In recent years, progress in artificial intelligence has suggested a real revolution in the uses developed from these technologies.
The most significant future development in artificial intelligence is the transition from AI tools to autonomous agents.
Concretely, artificial intelligence tools include software applications that use artificial intelligence algorithms to perform tasks generally performed by humans. These tools can, for example, be natural language processing, computer vision, machine learning or even robotic process automation tools. The characteristic of artificial intelligence tools is that they use data to carry out predefined tasks in an optimized manner.
These artificial intelligence tools will, in the months and years to come, be supplanted by what we call autonomous agents. An autonomous agent is a combination of AI tools that will collect data itself to operate in an optimized and autonomous manner. Integrating different AI tools into the same model allows them to be used for more complex tasks. Where an AI tool optimizes a specific task for which it is trained, autonomous agents break down complex problems into several stages, autonomously, to be able to propose the actions necessary to resolve this problem. With the ability to modify their approach if necessary, based on the intermediate results obtained by “dissecting” the problem.

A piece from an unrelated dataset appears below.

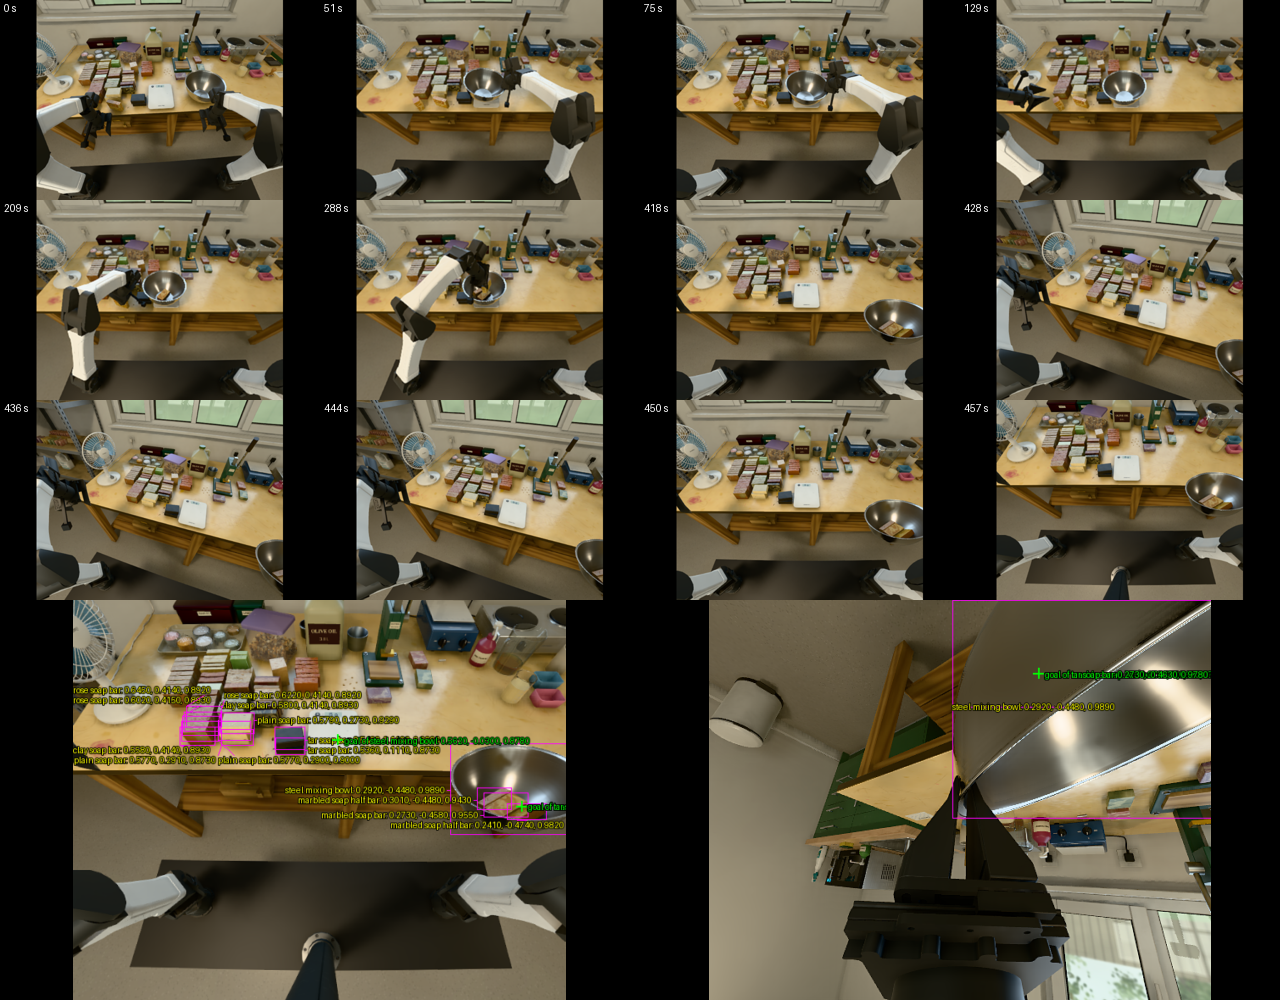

We therefore see that the coming advent of autonomous agents will multiply the potential of artificial intelligence for its users: the ability of autonomous agents to make decisions themselves regarding the resolution of a problem completely changes the way of understand how artificial intelligence can intervene in daily life and in the functioning of businesses.
Security issues also arise from these new capabilities. Indeed, autonomous agents are able to browse the internet, take control of computers, they also have their own memory, and access to large language models, which allows them to analyze and synthesize large amounts of text.
One of the concerns related to the development of autonomous AI agents is the motivation behind decision-making, and the ability of the AI to be aligned with what the operator requests. This issue of alignment, or rather non-alignment, when we approach AI security, is increasingly present as artificial intelligence models operate autonomously.
Fears of seeing AI models, to achieve the requested objectives, use unethical methods or practice deception have already materialized in certain developed models. The unpredictability of their behavior is also a concern, especially when we are talking about AI applications that are allowed to operate autonomously.
Then, the risks of cyberattacks are much more important with autonomous artificial intelligence agents, precisely because of their automation and their connection to the internet. They are much more exposed to intrusion attempts, which may result in a modification of their behavior, the theft of private or sensitive data, or their use to commit malicious acts. For industry, for example, it is easy to imagine to what extent these risks are incompatible with the criticality of certain applications.
These risks, the list of which does not end there, require regulators to take a broad look at the security standards to be put in place around these increasingly autonomous AI applications, to ensure that the latter do not do not cross a red line, whether in terms of ethics, loss of control or behavior.